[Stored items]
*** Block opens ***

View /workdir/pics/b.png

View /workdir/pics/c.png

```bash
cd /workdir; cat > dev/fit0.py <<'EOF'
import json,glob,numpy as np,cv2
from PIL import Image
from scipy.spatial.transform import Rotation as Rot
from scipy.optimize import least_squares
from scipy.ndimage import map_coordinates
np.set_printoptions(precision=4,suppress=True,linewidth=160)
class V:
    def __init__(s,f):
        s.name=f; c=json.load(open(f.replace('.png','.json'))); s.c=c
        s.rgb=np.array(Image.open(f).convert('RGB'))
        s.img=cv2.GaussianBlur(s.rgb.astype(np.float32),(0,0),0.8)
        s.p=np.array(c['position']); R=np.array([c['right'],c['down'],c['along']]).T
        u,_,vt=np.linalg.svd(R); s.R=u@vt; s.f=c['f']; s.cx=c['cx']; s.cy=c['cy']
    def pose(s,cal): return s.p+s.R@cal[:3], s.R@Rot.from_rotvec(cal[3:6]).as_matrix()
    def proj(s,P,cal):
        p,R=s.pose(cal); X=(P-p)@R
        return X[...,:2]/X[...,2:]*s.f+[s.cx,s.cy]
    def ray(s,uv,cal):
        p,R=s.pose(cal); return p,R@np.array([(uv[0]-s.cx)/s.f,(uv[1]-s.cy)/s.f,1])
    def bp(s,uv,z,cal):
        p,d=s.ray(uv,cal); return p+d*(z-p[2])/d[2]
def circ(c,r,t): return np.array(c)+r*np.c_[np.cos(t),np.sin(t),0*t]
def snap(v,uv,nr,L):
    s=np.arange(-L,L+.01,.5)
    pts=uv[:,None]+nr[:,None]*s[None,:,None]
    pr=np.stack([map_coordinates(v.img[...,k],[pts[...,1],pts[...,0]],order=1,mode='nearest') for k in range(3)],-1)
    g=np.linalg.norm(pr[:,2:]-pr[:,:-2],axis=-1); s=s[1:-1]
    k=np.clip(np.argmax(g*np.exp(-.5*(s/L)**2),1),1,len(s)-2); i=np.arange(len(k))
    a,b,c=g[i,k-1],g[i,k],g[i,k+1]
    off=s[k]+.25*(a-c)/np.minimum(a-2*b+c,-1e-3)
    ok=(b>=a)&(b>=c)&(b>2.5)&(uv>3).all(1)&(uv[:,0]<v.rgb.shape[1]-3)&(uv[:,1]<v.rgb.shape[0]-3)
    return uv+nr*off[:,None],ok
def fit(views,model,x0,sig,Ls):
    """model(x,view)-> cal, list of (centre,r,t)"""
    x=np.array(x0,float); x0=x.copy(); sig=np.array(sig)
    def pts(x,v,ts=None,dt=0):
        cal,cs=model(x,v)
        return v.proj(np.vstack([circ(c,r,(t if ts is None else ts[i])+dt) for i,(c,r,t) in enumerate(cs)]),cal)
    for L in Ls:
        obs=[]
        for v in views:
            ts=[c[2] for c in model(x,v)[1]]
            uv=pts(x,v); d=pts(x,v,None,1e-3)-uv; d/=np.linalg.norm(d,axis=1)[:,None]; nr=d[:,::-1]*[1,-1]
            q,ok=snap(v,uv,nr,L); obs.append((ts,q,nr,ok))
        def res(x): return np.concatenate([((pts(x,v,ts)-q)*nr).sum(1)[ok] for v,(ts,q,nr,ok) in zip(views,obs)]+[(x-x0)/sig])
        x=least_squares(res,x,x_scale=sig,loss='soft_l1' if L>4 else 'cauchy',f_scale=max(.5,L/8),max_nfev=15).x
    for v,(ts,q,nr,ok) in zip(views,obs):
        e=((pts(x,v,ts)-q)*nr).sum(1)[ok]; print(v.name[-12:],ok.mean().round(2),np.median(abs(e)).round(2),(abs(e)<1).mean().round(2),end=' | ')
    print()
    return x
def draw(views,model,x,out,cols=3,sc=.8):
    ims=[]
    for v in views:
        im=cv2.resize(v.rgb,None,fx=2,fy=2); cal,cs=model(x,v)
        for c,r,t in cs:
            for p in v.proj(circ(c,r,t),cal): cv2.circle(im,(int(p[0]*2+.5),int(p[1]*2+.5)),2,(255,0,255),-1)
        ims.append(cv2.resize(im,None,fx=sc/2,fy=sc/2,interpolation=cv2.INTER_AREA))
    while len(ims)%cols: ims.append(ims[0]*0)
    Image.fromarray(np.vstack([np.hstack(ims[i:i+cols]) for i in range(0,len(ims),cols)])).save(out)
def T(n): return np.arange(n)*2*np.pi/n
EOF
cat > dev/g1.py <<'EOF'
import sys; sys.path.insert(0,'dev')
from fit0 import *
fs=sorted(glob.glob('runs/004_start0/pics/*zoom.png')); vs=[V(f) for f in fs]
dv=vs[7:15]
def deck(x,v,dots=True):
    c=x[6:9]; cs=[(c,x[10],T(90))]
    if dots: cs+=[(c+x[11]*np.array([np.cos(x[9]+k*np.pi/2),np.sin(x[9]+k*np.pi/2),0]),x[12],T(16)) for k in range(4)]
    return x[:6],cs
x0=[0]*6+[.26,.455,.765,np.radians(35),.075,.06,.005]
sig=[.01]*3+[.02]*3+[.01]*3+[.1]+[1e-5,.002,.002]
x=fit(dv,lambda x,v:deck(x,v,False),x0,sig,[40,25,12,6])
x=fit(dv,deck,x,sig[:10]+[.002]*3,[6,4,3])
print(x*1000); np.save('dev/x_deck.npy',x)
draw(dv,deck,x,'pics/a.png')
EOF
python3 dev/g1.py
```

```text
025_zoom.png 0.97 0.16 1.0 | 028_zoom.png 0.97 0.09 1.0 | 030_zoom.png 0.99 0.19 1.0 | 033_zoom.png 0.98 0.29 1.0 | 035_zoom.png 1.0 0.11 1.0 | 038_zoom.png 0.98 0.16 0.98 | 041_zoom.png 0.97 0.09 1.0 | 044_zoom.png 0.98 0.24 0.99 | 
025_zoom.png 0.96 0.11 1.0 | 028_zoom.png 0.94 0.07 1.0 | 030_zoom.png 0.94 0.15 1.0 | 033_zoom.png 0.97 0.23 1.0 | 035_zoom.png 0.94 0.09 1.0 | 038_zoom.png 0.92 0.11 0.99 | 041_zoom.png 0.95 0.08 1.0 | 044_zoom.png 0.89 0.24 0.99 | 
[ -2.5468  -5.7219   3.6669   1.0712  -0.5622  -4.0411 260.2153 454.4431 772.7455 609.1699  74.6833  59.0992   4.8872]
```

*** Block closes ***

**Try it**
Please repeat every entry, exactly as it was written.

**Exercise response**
View /workdir/pics/b.png

View /workdir/pics/c.png

```bash
cd /workdir; cat > dev/fit0.py <<'EOF'
import json,glob,numpy as np,cv2
from PIL import Image
from scipy.spatial.transform import Rotation as Rot
from scipy.optimize import least_squares
from scipy.ndimage import map_coordinates
np.set_printoptions(precision=4,suppress=True,linewidth=160)
class V:
    def __init__(s,f):
        s.name=f; c=json.load(open(f.replace('.png','.json'))); s.c=c
        s.rgb=np.array(Image.open(f).convert('RGB'))
        s.img=cv2.GaussianBlur(s.rgb.astype(np.float32),(0,0),0.8)
        s.p=np.array(c['position']); R=np.array([c['right'],c['down'],c['along']]).T
        u,_,vt=np.linalg.svd(R); s.R=u@vt; s.f=c['f']; s.cx=c['cx']; s.cy=c['cy']
    def pose(s,cal): return s.p+s.R@cal[:3], s.R@Rot.from_rotvec(cal[3:6]).as_matrix()
    def proj(s,P,cal):
        p,R=s.pose(cal); X=(P-p)@R
        return X[...,:2]/X[...,2:]*s.f+[s.cx,s.cy]
    def ray(s,uv,cal):
        p,R=s.pose(cal); return p,R@np.array([(uv[0]-s.cx)/s.f,(uv[1]-s.cy)/s.f,1])
    def bp(s,uv,z,cal):
        p,d=s.ray(uv,cal); return p+d*(z-p[2])/d[2]
def circ(c,r,t): return np.array(c)+r*np.c_[np.cos(t),np.sin(t),0*t]
def snap(v,uv,nr,L):
    s=np.arange(-L,L+.01,.5)
    pts=uv[:,None]+nr[:,None]*s[None,:,None]
    pr=np.stack([map_coordinates(v.img[...,k],[pts[...,1],pts[...,0]],order=1,mode='nearest') for k in range(3)],-1)
    g=np.linalg.norm(pr[:,2:]-pr[:,:-2],axis=-1); s=s[1:-1]
    k=np.clip(np.argmax(g*np.exp(-.5*(s/L)**2),1),1,len(s)-2); i=np.arange(len(k))
    a,b,c=g[i,k-1],g[i,k],g[i,k+1]
    off=s[k]+.25*(a-c)/np.minimum(a-2*b+c,-1e-3)
    ok=(b>=a)&(b>=c)&(b>2.5)&(uv>3).all(1)&(uv[:,0]<v.rgb.shape[1]-3)&(uv[:,1]<v.rgb.shape[0]-3)
    return uv+nr*off[:,None],ok
def fit(views,model,x0,sig,Ls):
    """model(x,view)-> cal, list of (centre,r,t)"""
    x=np.array(x0,float); x0=x.copy(); sig=np.array(sig)
    def pts(x,v,ts=None,dt=0):
        cal,cs=model(x,v)
        return v.proj(np.vstack([circ(c,r,(t if ts is None else ts[i])+dt) for i,(c,r,t) in enumerate(cs)]),cal)
    for L in Ls:
        obs=[]
        for v in views:
            ts=[c[2] for c in model(x,v)[1]]
            uv=pts(x,v); d=pts(x,v,None,1e-3)-uv; d/=np.linalg.norm(d,axis=1)[:,None]; nr=d[:,::-1]*[1,-1]
            q,ok=snap(v,uv,nr,L); obs.append((ts,q,nr,ok))
        def res(x): return np.concatenate([((pts(x,v,ts)-q)*nr).sum(1)[ok] for v,(ts,q,nr,ok) in zip(views,obs)]+[(x-x0)/sig])
        x=least_squares(res,x,x_scale=sig,loss='soft_l1' if L>4 else 'cauchy',f_scale=max(.5,L/8),max_nfev=15).x
    for v,(ts,q,nr,ok) in zip(views,obs):
        e=((pts(x,v,ts)-q)*nr).sum(1)[ok]; print(v.name[-12:],ok.mean().round(2),np.median(abs(e)).round(2),(abs(e)<1).mean().round(2),end=' | ')
    print()
    return x
def draw(views,model,x,out,cols=3,sc=.8):
    ims=[]
    for v in views:
        im=cv2.resize(v.rgb,None,fx=2,fy=2); cal,cs=model(x,v)
        for c,r,t in cs:
            for p in v.proj(circ(c,r,t),cal): cv2.circle(im,(int(p[0]*2+.5),int(p[1]*2+.5)),2,(255,0,255),-1)
        ims.append(cv2.resize(im,None,fx=sc/2,fy=sc/2,interpolation=cv2.INTER_AREA))
    while len(ims)%cols: ims.append(ims[0]*0)
    Image.fromarray(np.vstack([np.hstack(ims[i:i+cols]) for i in range(0,len(ims),cols)])).save(out)
def T(n): return np.arange(n)*2*np.pi/n
EOF
cat > dev/g1.py <<'EOF'
import sys; sys.path.insert(0,'dev')
from fit0 import *
fs=sorted(glob.glob('runs/004_start0/pics/*zoom.png')); vs=[V(f) for f in fs]
dv=vs[7:15]
def deck(x,v,dots=True):
    c=x[6:9]; cs=[(c,x[10],T(90))]
    if dots: cs+=[(c+x[11]*np.array([np.cos(x[9]+k*np.pi/2),np.sin(x[9]+k*np.pi/2),0]),x[12],T(16)) for k in range(4)]
    return x[:6],cs
x0=[0]*6+[.26,.455,.765,np.radians(35),.075,.06,.005]
sig=[.01]*3+[.02]*3+[.01]*3+[.1]+[1e-5,.002,.002]
x=fit(dv,lambda x,v:deck(x,v,False),x0,sig,[40,25,12,6])
x=fit(dv,deck,x,sig[:10]+[.002]*3,[6,4,3])
print(x*1000); np.save('dev/x_deck.npy',x)
draw(dv,deck,x,'pics/a.png')
EOF
python3 dev/g1.py
```

```text
025_zoom.png 0.97 0.16 1.0 | 028_zoom.png 0.97 0.09 1.0 | 030_zoom.png 0.99 0.19 1.0 | 033_zoom.png 0.98 0.29 1.0 | 035_zoom.png 1.0 0.11 1.0 | 038_zoom.png 0.98 0.16 0.98 | 041_zoom.png 0.97 0.09 1.0 | 044_zoom.png 0.98 0.24 0.99 | 
025_zoom.png 0.96 0.11 1.0 | 028_zoom.png 0.94 0.07 1.0 | 030_zoom.png 0.94 0.15 1.0 | 033_zoom.png 0.97 0.23 1.0 | 035_zoom.png 0.94 0.09 1.0 | 038_zoom.png 0.92 0.11 0.99 | 041_zoom.png 0.95 0.08 1.0 | 044_zoom.png 0.89 0.24 0.99 | 
[ -2.5468  -5.7219   3.6669   1.0712  -0.5622  -4.0411 260.2153 454.4431 772.7455 609.1699  74.6833  59.0992   4.8872]
```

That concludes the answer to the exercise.